The Roadless Rule was
adopted in January 2001 following an extensive scoping period that drew more
than 1.6 comments - 95 percent of which favored of the rule.
Will Skelton, of
Knoxville, is editor of the guidebook "Wilderness Trails of Tennessee's
Cherokee National Forest." He has hiked all 18 roadless areas in the
Cherokee National Forest. He said he believes these areas deserve special protection
based on their scenic qualities.
"These are the most
beautiful places remaining in the Southern Appalachians," Skelton said.

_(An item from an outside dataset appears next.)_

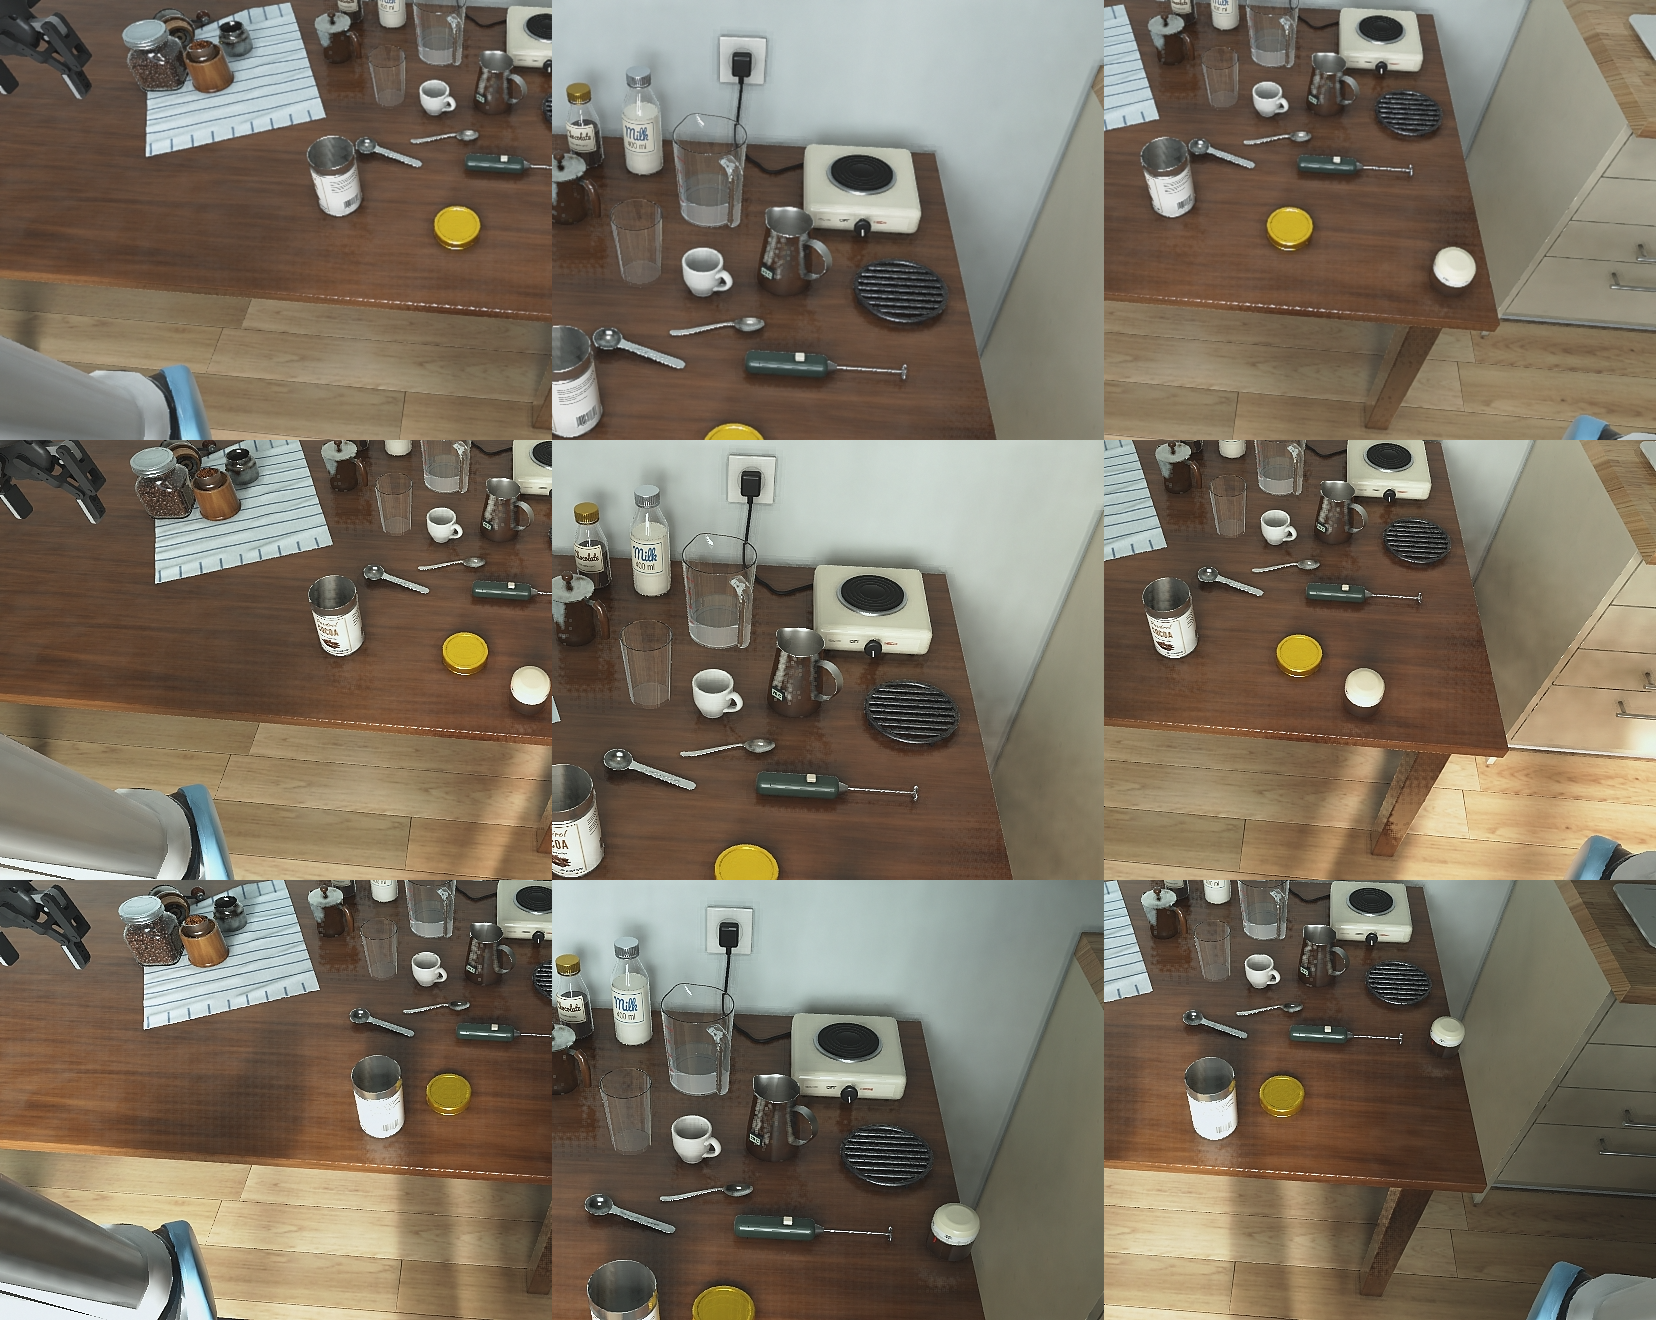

"It's only reasonable they be preserved."
The 640,000-acre Cherokee
National Forest has held a self-imposed moratorium on logging on its
inventoried roadless areas since 1998.
Forest spokesman Terry
McDonald said the forest's new draft management plan places the areas under a
"remote backcountry recreation" management prescription that would
preserve their roadless characteristics regardless of the outcome of the
Roadless Rule.
"Under our forest
plan, these areas would remain protected," McDonald said.
The Cherokee National
Forest currently contains 11 wilderness areas totaling 67,000 acres. Under the
current draft management plan, that system would grow by 20,500 acres pending
congressional approval, with most of the new wilderness areas linking to
existing wilderness areas.
The Cherokee National
Forest is among five national forests throughout the South that are currently
updating their 10- to 15-year land management plans. Public comment on a draft
of the Cherokee plan was held from March 22 to July 3. All told, draft plans
for the five national forests drew about 12,000 public comments.
A final version of the
Cherokee National Forest's land management plan is due out by the end of 2003.
Morgan Simmons may be
reached at 865-457-2345.
Copyright 2003, KnoxNews. All Rights Reserved.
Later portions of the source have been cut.